Disconcerting Social Satire

~ How to Get Filthy Rich in Rising Asia, by Mohsin Hamid ~

I am left curiously pleased and yet discontented by Mohsin Hamid’s third novel. Hamid seems to have come to fame as a result of his 2nd novel. The Reluctant Fundamentalist, which is written in the same edgy way as this latest one, but in truth, I do prefer Moth Smoke, his debut novel. There was something incredibly searching about Moth Smoke, searingly honest, wrenchingly candid. It discussed the overwhelmingly important issue of class in Pakistani communities, discussing too associated issues of power and privilege and dispossession. It came across as very much a contemporary of Kamila Shamsie’s Kartography – also set in a Pakistani community and exploring those same themes, of class above all, privilege, class chasms, home and diaspora – but Moth Smoke had a very masculine take, a rugged complement to the elegant, whimsical, lyrical Kartography.

Both those novels charmed me, but How to Get Filthy Rich in Rising Asia – intentionally I am very sure – deliberately set out to disconcert rather than charm. The most significant relationship in the book is actually that between the author and the reader, which is made over and explicit, unlike most novels. Yes, many novels have omniscient narrators that directly address the readers occasionally, such as Charlotte Bronte’s memorable, “Reader, I married him.” We readers are used to asides, where the author suddenly takes over from the omniscient narrator, and talks to us directly.

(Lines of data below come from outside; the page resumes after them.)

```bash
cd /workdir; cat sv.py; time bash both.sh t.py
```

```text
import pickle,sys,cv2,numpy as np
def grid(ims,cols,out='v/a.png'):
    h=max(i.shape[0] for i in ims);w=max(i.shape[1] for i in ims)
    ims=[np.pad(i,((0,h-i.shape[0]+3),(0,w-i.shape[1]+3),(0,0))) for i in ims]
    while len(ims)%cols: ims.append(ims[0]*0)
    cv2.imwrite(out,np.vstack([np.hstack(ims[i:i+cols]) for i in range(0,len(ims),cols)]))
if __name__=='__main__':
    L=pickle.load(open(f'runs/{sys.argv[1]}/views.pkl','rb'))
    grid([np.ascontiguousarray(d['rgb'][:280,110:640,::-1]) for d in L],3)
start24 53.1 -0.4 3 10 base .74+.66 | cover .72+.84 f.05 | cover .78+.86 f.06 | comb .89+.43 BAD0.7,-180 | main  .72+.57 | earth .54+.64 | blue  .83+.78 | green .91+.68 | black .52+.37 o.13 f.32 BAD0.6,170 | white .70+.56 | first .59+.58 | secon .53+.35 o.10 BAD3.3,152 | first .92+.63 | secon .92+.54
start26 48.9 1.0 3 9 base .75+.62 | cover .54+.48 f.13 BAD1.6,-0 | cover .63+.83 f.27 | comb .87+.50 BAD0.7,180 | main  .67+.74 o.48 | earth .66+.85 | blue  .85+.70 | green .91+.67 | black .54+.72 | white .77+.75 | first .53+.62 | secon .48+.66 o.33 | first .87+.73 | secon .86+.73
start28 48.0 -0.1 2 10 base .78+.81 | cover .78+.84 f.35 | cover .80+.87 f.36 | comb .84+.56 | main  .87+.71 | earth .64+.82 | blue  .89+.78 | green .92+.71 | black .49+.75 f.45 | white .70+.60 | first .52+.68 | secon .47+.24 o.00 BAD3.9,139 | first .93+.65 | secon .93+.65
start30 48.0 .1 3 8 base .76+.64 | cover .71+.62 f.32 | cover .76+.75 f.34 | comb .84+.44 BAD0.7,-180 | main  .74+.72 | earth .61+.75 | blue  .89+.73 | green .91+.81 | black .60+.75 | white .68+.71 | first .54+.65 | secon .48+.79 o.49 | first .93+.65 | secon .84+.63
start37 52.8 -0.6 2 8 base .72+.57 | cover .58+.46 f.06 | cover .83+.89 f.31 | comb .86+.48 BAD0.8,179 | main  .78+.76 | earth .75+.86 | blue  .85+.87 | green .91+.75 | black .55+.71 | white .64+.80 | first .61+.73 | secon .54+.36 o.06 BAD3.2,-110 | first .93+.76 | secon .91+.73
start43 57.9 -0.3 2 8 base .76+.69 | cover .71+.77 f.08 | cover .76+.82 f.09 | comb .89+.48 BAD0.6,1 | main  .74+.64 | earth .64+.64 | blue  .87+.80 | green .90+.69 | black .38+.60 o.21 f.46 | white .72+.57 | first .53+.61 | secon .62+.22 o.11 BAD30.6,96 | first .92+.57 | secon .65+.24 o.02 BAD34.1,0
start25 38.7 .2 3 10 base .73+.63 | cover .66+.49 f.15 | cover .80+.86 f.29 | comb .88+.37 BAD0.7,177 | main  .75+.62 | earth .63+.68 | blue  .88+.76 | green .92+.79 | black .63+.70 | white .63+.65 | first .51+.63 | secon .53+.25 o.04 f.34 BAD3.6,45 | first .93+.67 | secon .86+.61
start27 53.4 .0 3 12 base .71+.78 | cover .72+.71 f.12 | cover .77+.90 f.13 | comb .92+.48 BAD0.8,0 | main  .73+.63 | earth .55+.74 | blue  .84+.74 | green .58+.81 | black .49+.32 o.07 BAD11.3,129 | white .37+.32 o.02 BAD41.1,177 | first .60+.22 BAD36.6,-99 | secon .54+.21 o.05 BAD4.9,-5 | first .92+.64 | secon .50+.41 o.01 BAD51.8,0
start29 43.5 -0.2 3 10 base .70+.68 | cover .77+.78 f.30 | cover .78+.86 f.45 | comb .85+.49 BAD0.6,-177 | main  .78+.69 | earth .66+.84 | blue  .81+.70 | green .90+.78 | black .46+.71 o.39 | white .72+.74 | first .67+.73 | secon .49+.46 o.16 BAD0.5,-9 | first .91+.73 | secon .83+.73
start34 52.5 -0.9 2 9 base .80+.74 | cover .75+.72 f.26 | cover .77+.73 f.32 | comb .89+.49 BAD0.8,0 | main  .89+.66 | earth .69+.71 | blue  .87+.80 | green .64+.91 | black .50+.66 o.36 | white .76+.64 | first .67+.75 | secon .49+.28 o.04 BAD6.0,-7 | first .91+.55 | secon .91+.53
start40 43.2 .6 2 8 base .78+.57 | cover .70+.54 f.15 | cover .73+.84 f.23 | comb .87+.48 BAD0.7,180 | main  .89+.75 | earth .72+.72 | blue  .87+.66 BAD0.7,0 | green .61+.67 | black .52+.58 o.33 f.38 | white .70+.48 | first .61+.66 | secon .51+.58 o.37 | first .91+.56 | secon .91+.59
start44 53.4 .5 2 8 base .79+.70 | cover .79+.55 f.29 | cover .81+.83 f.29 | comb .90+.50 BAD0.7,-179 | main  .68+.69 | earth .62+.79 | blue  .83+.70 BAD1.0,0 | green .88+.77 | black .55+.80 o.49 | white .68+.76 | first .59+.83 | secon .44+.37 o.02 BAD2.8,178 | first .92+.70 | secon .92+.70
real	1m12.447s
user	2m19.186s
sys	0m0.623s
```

And we are trained to trust this voice, to regard it not just as reliable, but practically infallible.

However, this novel goes much further in utilizing this literary device: this novel in entirety is an address to the reader AND to the protagonist. The double address (exploiting the singular and plural ‘you’ and using ambiguity to slide seamlessly from one to the other) is an extremely clever derivation of the original literary device of direct address. It has the curious outcome of simultaneously seeming to invite intimacy and yet holding not just the reader at a distance from the author, but also detaching the reader from attachment to the characters.

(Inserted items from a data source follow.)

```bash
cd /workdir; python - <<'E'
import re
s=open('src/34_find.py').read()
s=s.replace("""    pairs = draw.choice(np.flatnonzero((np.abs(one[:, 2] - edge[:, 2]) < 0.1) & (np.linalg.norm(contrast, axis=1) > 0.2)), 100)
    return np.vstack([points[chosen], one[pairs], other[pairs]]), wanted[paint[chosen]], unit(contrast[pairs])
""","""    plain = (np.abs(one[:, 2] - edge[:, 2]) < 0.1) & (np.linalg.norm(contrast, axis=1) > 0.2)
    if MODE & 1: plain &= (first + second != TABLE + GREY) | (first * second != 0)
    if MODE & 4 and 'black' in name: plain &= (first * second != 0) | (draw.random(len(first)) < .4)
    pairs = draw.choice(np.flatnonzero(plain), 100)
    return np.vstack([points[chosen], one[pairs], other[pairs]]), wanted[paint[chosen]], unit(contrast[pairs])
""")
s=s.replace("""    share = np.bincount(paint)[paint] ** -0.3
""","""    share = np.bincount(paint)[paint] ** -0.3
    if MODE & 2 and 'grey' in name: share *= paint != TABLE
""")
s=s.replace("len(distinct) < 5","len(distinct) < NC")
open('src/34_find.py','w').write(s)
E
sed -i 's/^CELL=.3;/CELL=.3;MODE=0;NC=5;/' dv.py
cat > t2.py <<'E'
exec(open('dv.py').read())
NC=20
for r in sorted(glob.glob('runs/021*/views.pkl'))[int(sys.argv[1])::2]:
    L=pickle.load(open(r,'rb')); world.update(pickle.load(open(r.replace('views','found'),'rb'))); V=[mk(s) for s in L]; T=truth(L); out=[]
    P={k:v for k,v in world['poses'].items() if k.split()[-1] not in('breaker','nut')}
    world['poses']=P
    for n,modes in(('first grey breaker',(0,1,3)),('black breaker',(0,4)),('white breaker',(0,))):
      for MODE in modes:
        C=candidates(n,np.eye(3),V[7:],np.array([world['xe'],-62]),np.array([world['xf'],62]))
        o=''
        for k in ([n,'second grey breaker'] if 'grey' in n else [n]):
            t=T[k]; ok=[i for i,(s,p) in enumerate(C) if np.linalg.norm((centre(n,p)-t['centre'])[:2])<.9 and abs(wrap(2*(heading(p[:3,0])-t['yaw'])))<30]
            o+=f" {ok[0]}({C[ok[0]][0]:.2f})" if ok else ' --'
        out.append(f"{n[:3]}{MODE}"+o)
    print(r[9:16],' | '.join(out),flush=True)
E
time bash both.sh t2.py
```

In a sense, a review should provide a synopsis of the plot, the story line. And this plot is straightforward enough[SPOILER ALERT!] – village boy moves to city, falls in love, gets an education, starts his own business, learns how to wheel and deal in corruption, becomes ‘filthy’ rich, marries (not the original lover though!), has a son, expands business, estranged from wife and divorced, falls ill, is defrauded, reunited with lover in old age, dies. Believe me when I tell you however, the plot is the least significant aspect of the novel. This is a novel about style, and tone, and concepts, and social satire and comment. The characters are rendered abstractions, never even named, mere puppets, performing for your and my benefit in that we may have an illustration of the truths the author/omniscient narrator is persuasively telling us. But the novel never for a moment slips into righteousness or takes itself too seriously – it has a continuous undercurrent of self-mockery, even as it sets out to subvert expectation and pull the rug out from under our feet.

It may be a mildly disconcerting experience to have the rug pulled from under one’s feet, but it is also an amusing one. Would I read it again? Yes, possibly. Would I buy the next Hamid book? Yes, most likely. But do I wish he would write more in the Moth Smoke style and tone? Yes, definitely.

How to get filthy rich in rising Asia, by Mohsin Hamid. Penguin, 2013.